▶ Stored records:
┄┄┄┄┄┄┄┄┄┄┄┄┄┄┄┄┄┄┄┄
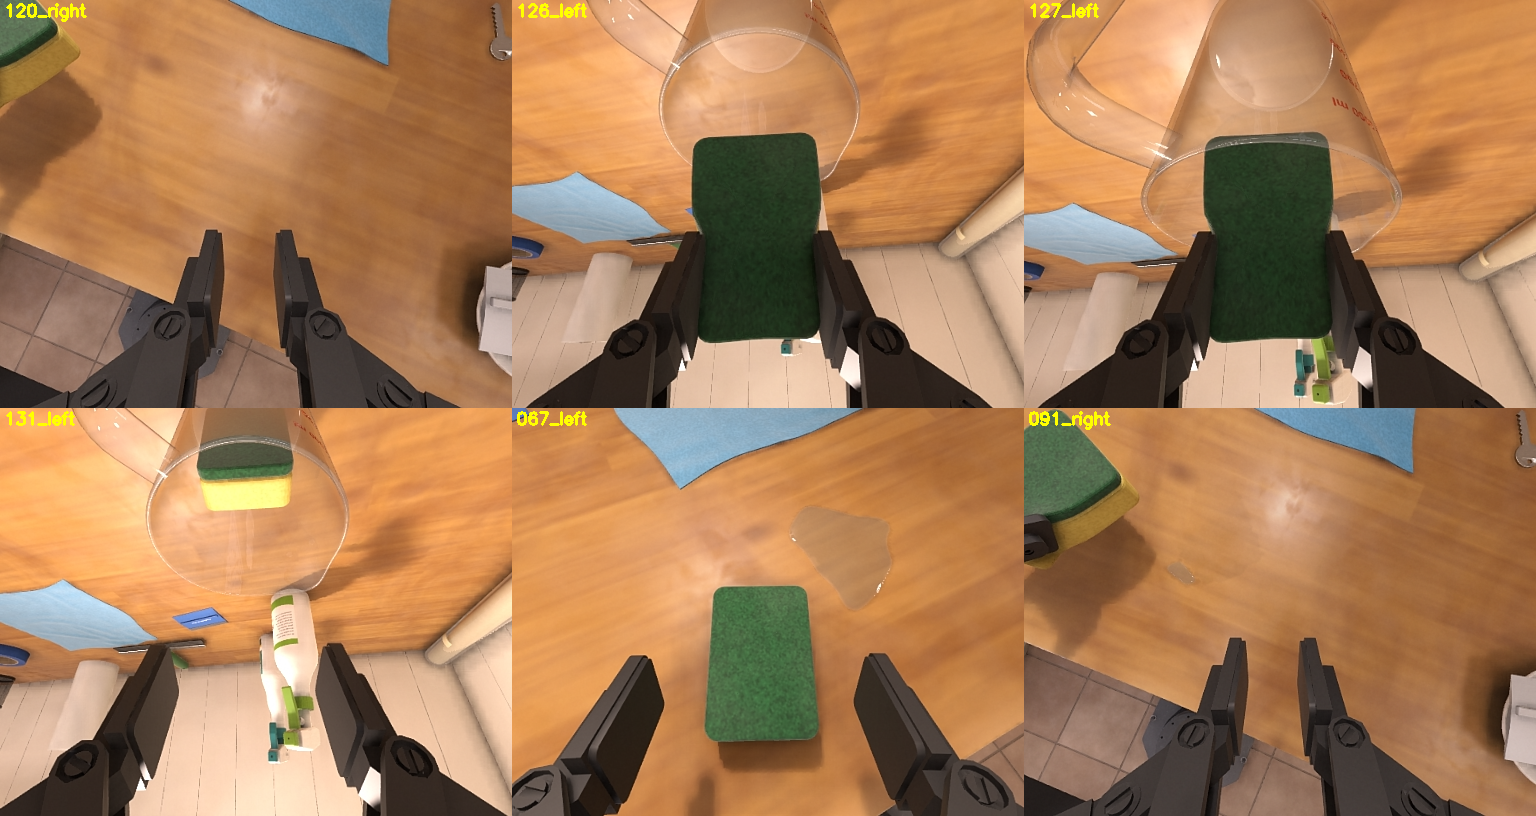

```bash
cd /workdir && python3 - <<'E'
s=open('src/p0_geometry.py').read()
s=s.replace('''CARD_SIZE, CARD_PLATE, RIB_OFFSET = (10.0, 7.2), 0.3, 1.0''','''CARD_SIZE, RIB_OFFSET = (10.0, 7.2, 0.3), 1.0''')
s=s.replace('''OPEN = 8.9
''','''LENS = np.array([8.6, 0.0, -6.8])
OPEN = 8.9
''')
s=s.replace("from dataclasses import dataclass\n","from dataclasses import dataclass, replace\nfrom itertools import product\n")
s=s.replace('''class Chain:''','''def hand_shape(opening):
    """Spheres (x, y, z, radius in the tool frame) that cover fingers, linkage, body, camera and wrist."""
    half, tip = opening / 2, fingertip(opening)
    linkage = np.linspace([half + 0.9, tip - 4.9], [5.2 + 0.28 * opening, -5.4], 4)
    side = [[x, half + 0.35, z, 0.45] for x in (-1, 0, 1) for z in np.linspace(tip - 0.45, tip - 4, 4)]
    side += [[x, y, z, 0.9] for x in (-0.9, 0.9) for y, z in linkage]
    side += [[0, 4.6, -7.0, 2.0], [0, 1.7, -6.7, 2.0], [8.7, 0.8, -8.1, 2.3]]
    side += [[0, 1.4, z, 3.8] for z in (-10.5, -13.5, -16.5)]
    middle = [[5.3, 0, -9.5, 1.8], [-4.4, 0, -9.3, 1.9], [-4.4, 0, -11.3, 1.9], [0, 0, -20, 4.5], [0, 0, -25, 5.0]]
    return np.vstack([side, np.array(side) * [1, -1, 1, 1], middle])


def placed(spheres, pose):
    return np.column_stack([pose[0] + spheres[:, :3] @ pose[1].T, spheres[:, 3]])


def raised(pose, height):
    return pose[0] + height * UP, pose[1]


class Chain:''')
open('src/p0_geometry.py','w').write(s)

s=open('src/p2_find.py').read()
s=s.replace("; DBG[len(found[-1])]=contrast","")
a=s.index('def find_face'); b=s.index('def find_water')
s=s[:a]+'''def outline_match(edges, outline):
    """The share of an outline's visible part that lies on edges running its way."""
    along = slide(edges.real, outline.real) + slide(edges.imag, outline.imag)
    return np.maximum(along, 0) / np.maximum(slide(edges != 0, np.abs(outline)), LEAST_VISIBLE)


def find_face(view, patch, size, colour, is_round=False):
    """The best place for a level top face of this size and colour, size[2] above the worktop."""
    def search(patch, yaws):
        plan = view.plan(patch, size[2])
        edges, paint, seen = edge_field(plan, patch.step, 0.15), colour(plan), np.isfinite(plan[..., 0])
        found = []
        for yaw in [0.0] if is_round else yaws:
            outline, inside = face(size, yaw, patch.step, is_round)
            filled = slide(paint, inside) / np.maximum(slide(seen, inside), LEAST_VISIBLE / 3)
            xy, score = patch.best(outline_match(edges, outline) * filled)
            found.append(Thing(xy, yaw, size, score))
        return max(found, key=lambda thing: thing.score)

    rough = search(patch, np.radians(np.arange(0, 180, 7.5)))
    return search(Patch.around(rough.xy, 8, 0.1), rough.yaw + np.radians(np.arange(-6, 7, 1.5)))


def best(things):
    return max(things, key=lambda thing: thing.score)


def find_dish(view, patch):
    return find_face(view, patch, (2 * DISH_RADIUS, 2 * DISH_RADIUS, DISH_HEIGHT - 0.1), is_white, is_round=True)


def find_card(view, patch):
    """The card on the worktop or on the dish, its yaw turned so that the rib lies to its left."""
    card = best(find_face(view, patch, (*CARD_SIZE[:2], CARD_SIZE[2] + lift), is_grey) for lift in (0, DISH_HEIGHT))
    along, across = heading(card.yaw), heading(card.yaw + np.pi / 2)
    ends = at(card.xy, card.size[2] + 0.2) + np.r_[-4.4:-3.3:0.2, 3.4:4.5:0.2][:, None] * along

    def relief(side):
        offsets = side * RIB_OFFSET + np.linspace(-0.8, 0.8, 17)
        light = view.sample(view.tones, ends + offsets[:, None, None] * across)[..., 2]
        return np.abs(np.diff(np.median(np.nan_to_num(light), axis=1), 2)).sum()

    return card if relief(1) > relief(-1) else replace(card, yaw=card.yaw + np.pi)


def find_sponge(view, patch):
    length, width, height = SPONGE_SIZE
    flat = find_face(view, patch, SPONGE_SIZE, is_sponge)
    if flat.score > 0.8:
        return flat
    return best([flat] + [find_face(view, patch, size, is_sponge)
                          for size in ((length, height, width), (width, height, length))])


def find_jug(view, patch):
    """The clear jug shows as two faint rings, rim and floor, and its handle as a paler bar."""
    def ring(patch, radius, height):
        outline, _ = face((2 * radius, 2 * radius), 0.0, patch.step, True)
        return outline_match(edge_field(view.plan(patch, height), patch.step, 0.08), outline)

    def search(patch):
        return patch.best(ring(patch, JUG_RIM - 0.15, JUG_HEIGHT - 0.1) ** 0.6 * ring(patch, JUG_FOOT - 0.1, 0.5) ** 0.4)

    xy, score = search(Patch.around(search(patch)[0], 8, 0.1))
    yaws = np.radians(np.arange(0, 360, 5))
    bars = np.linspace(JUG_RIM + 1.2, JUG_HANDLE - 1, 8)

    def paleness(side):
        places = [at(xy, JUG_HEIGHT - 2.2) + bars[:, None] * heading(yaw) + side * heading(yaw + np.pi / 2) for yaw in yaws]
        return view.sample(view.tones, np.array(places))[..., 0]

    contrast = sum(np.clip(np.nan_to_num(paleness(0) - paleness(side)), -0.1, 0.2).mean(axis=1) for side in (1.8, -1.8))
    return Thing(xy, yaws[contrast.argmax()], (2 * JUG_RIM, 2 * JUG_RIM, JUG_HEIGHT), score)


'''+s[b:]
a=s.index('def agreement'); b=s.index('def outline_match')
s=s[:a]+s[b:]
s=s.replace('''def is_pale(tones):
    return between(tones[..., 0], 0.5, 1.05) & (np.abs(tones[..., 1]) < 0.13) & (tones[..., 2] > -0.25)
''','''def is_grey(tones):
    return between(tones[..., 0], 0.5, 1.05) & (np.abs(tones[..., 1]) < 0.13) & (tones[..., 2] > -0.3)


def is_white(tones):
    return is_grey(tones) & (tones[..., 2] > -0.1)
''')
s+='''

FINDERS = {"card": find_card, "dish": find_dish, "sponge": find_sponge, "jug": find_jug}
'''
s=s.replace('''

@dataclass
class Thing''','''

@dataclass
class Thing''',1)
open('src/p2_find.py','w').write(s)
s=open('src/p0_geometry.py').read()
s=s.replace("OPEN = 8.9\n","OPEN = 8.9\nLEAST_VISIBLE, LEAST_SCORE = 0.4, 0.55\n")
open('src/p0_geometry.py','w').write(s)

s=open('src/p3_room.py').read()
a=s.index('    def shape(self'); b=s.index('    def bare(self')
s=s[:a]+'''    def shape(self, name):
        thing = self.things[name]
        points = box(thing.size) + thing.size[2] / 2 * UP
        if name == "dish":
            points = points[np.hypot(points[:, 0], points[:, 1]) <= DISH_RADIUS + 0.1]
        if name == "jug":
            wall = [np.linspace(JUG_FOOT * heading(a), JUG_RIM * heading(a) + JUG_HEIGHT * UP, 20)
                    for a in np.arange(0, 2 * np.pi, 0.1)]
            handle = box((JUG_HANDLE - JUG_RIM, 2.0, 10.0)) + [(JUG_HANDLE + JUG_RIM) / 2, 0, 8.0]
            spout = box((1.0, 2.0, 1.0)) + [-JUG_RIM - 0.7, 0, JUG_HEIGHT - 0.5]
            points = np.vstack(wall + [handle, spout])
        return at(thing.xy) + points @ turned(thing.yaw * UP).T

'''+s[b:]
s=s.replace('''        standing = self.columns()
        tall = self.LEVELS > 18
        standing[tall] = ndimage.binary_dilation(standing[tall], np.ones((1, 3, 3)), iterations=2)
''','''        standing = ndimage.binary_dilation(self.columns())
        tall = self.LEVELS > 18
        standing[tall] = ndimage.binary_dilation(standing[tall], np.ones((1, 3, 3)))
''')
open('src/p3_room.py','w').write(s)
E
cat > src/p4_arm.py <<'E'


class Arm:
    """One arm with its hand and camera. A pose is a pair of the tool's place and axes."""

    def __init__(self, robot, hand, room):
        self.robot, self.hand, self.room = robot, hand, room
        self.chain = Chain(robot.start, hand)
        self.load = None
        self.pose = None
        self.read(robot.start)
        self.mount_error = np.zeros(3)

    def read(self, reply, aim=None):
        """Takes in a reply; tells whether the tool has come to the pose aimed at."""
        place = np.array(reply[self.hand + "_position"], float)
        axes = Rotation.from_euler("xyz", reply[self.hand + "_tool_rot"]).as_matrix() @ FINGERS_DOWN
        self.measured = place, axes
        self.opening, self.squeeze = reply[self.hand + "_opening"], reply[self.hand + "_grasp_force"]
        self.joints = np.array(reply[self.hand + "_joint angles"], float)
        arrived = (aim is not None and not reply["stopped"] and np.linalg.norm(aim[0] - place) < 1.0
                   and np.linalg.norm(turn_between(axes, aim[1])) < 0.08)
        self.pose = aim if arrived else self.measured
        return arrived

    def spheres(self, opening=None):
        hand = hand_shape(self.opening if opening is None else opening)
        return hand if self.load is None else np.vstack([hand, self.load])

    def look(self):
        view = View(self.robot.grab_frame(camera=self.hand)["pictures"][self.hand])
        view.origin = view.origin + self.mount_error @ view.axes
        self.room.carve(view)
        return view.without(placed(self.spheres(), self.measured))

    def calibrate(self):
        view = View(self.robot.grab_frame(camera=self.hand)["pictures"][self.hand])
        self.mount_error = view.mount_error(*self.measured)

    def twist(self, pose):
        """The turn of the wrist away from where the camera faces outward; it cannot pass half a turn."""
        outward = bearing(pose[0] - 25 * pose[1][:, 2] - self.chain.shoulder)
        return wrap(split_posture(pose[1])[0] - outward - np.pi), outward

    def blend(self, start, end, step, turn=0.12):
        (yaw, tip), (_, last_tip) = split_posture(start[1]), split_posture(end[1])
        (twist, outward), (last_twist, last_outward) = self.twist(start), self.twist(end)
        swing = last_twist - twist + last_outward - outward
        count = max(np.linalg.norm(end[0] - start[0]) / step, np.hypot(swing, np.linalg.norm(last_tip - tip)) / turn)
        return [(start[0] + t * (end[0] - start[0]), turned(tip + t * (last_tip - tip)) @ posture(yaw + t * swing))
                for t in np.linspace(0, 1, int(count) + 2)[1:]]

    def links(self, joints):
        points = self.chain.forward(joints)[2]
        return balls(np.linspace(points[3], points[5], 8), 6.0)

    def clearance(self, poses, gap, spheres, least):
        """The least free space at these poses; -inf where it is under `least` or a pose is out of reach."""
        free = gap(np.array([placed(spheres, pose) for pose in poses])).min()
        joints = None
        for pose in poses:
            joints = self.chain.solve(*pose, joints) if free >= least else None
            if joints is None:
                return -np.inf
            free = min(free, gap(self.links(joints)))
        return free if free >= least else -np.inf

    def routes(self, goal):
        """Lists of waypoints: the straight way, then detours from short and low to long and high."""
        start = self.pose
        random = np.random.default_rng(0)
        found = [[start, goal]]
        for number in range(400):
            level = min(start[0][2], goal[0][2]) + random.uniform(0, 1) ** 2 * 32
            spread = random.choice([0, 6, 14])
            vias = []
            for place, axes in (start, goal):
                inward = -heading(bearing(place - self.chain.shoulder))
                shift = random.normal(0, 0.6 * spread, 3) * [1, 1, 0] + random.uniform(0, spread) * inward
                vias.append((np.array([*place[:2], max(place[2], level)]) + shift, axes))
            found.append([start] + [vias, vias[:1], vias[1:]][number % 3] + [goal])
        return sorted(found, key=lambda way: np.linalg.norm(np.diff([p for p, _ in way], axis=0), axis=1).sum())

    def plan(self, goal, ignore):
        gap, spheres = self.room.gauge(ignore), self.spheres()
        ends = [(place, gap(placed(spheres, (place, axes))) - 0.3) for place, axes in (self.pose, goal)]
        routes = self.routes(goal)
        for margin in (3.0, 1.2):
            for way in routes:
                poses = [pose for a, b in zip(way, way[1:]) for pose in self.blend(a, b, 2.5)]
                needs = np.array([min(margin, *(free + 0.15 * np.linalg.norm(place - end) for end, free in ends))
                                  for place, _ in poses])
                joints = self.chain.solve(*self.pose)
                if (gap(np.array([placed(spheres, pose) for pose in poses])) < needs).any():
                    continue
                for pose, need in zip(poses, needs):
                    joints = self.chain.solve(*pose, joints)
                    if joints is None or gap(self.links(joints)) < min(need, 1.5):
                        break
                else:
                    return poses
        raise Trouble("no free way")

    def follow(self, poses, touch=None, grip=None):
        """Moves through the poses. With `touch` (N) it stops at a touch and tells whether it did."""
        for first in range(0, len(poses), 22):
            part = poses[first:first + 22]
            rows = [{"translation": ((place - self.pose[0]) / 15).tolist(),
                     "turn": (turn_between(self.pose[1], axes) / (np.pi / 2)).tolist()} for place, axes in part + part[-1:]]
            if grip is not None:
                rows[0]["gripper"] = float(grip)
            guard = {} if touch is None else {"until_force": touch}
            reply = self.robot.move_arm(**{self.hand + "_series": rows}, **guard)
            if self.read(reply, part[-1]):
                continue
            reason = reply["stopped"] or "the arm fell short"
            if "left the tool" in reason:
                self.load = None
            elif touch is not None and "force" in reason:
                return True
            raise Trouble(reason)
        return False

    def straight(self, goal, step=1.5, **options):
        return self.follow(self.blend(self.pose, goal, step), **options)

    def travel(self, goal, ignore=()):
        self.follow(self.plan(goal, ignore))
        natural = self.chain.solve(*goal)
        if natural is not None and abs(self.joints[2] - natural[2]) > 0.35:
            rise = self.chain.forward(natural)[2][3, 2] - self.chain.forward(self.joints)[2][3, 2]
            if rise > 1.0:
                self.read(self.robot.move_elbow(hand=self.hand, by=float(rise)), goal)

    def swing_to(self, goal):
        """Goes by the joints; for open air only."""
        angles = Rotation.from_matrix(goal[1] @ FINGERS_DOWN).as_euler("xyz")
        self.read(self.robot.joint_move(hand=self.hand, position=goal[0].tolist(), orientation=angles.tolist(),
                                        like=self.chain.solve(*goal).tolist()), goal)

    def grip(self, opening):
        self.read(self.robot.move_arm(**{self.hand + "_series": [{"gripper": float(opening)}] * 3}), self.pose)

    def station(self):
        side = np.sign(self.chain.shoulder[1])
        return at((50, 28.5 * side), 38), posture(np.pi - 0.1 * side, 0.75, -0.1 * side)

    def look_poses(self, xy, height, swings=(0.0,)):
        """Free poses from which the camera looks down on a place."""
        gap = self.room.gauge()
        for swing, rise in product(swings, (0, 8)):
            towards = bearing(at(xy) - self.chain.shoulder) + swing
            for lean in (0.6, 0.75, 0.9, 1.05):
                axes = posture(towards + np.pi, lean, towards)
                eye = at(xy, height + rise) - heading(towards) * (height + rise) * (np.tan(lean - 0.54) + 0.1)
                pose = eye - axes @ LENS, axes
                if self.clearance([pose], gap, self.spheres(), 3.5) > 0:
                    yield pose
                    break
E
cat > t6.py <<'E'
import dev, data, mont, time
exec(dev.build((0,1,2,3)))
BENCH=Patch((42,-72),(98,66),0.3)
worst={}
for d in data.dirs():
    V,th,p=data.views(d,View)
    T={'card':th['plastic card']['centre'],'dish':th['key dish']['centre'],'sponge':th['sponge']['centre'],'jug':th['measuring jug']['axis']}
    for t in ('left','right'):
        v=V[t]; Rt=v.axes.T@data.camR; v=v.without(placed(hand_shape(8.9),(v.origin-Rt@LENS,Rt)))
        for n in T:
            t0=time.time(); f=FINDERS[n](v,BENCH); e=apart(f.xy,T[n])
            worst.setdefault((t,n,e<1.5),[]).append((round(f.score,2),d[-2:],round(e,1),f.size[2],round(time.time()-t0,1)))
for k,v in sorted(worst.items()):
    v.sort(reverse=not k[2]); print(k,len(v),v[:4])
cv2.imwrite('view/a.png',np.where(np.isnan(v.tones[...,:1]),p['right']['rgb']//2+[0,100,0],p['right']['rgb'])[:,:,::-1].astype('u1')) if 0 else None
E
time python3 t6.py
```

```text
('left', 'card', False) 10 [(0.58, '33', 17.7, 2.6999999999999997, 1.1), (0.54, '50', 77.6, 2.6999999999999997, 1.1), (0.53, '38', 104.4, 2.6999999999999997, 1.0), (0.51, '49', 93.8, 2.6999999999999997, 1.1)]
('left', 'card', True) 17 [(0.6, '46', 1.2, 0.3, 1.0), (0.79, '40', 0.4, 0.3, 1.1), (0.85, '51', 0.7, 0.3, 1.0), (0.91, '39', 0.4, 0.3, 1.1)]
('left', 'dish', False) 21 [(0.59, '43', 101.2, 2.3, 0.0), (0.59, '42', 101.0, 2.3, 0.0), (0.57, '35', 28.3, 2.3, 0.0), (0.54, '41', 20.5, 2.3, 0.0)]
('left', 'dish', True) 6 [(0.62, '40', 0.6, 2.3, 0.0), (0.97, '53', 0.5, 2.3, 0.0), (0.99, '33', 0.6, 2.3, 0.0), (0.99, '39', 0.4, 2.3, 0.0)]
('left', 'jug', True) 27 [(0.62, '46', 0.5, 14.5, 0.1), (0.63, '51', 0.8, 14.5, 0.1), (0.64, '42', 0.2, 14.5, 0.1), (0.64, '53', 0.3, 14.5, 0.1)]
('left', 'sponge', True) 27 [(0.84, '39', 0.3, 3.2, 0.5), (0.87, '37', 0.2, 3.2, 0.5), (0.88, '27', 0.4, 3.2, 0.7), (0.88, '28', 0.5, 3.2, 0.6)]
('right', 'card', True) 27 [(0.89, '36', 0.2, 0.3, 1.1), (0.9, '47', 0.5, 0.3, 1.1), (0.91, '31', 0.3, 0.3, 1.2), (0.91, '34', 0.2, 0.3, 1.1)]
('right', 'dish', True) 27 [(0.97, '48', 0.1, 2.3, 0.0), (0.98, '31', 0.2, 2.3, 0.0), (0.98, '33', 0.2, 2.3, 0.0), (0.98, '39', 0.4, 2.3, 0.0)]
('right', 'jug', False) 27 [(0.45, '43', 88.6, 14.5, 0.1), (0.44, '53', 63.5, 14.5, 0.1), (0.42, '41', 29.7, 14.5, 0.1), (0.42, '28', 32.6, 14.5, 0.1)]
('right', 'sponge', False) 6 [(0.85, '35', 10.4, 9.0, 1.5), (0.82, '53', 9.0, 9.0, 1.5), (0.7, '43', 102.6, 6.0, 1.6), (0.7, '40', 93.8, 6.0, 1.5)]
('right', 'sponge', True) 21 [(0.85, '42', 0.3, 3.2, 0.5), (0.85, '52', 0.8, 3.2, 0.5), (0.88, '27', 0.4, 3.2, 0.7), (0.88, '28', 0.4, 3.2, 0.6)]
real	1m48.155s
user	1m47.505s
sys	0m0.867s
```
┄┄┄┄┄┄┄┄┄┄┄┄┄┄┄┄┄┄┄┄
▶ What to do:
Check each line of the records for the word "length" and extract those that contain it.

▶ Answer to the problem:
    length, width, height = SPONGE_SIZE
                          for size in ((length, height, width), (width, height, length))])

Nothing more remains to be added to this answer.